Assim, se você tem interesse em desenvolver um potencial hidrelétrico, o primeiro tema que você precisa se dedicar a estudar, sem dúvidas, é Hidrologia. O motivo é simples, sem o volume de água que existe disponível em um trecho do rio, é impossível avaliar se o investimento vale a pena e se paga no longo prazo. Mas não basta saber quanto de água está passando hoje, é importante que se tenha uma série histórica de medições naquele trecho.


É aí que entram as metodologias do setor.


Atualmente, para você garantir um contrato longo e seguro de venda de energia, o Ministério de Minas e Energia (MME) precisa homologar a Garantia Física do seu empreendimento, que nada mais é do que uma previsão, com base na série histórica de vazões passadas do rio, de quanto o seu empreendimento vai gerar de energia no futuro.


Todo o seu projeto fica resumido, a partir daí, à Garantia Física. Um número que representa o montante de energia que você pode comercializar pelos próximos anos. De forma simplista, daqui para frente, se sua Garantia Física foi homologada em 10 e você gerou 15, você recebe por 10, ruim, né? Se gerou 5, você também recebe por 10, bom né? Os detalhes de quem paga e quem recebe é assunto para outro post.


Conforme dispõe a Portaria nº 463/2019, para se chegar nessa Garantia Física o MME coloca que o agente deve considerar uma série de vazões "não inferior a trinta anos, e gerado de maneira que esse seja o mais extenso e atualizado possível". Ou seja, se o rio em que você pretende desenvolver seu potencial tem medições desde 1930, você deve considerar a série de vazões para o dimensionamento do seu empreendimento desde 1930, nada de cortar a série em 1990 e utilizar somente os últimos 30 anos. Eles reprovam.

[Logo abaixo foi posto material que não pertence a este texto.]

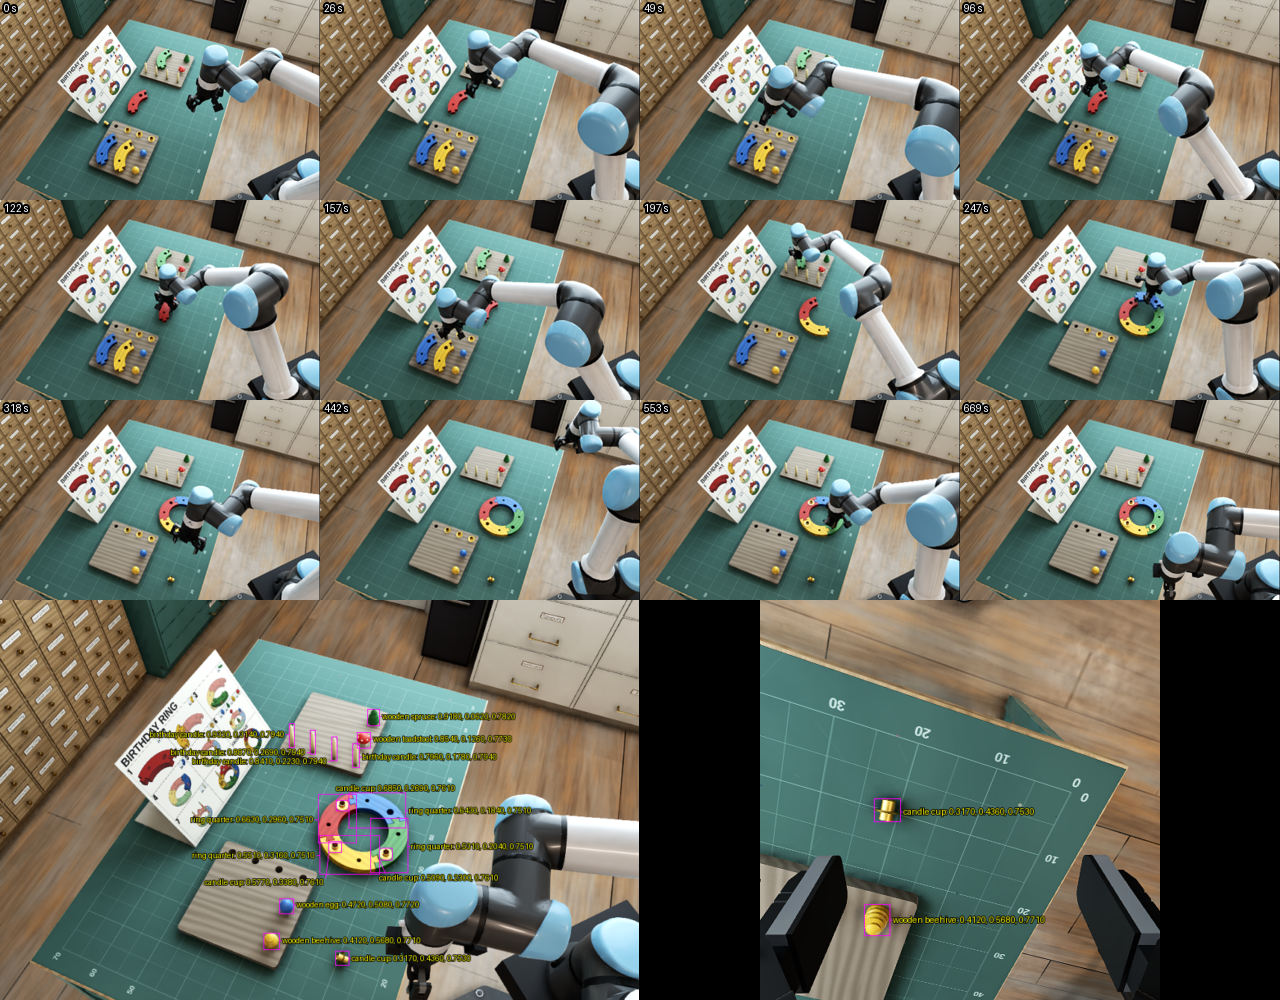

Pois bem, mas será que faz sentido?


Como estamos no Paraná, vamos analisar por aqui duas PCHs hipotéticas, a PCH Quase UHE e a PCH Quase CGH, cada uma com seus 25 metros de queda natural e inseridas em duas bacias distintas, mas vizinhas. A PCH Quase UHE está localizada no rio Tibagi, bem próximo ao município homônimo, e a PCH Quase CGH está localizada no rio dos Patos, no município de Prudentópolis. As áreas de drenagem dos dois empreendimentos são 8.948 km² e 1.086 km², respectivamente.


Agora abstraia. Back-test funciona assim.


Imagine que o ano é 1975 e você descobriu esses dois potenciais. Assim, seguindo a metodologia do MME de séries passadas mais extensas possíveis, decidiu dimensionar os aproveitamentos para os próximos 45 anos, de 1976 a 2020.


Os gráficos abaixo mostram, em azul, os resultados esperados para os próximos 45 anos, levantados lá em 1975, e em laranja, o que de fato ocorreu nos 45 anos seguintes.

A forma como está demonstrada é o que chamamos de curva de permanência. No eixo X é apresentada a % do tempo em que a PCH gerou acima da potência demonstrada no eixo Y. Exemplo: para a PCH Quase UHE, em praticamente 80% do tempo (eixo X) o empreendimento teve rendimento 45% acima das expectativas em (16 MW gerados de fato sobre 11 MW previstos). Em 50% do tempo, dia sim, dia não, 32% acima das expectativas (29 MW sobre 22 MW). Para a PCH Quase CGH o rendimento foi de 33% e 40% acima das expectativas para as mesmas permanências de 80% e 50% do tempo, respectivamente.


Imagine como foi penalizado um agente gerador que dia sim, dia não, durante 45 anos (sei que o prazo de outorga tem duração menor), teve 32% do seu montante de geração subtraído por simples questão regulatória? Supondo uma venda de energia a R$ 200/MWh, sem considerar correções, estamos falando de um impacto de faturamento de mais de R$ 12 milhões por ano no caso da PCH Quase UHE e R$ 1,7 milhão por ano para a PCH Quase CGH.


Olhar pelo retrovisor é fácil


É claro que o impacto não é tão significativo assim. Existem mecanismos de revisão de Garantia Física previstos a partir do quinto ano de geração, com base no que, de fato, foi gerado nos últimos 5 anos. Dessa forma, no longo prazo, a curva de geração e da Garantia Física tendem a se sobrepor.


Mas onde quero chegar é na análise para os primeiros 5 anos, em que o empreendedor e os técnicos acabam sendo obrigados a descartar qualquer análise mais aprofundada de dinâmica de vazões, alteração de uso e ocupação do solo na bacia, estacionariedade de vazões e chuvas, para dar lugar ao simples atendimento de uma norma sem fundamentação prática.


Isso sem entrar no mérito das séries diárias e mensais de vazões. Mas isso também é assunto para um outro dia.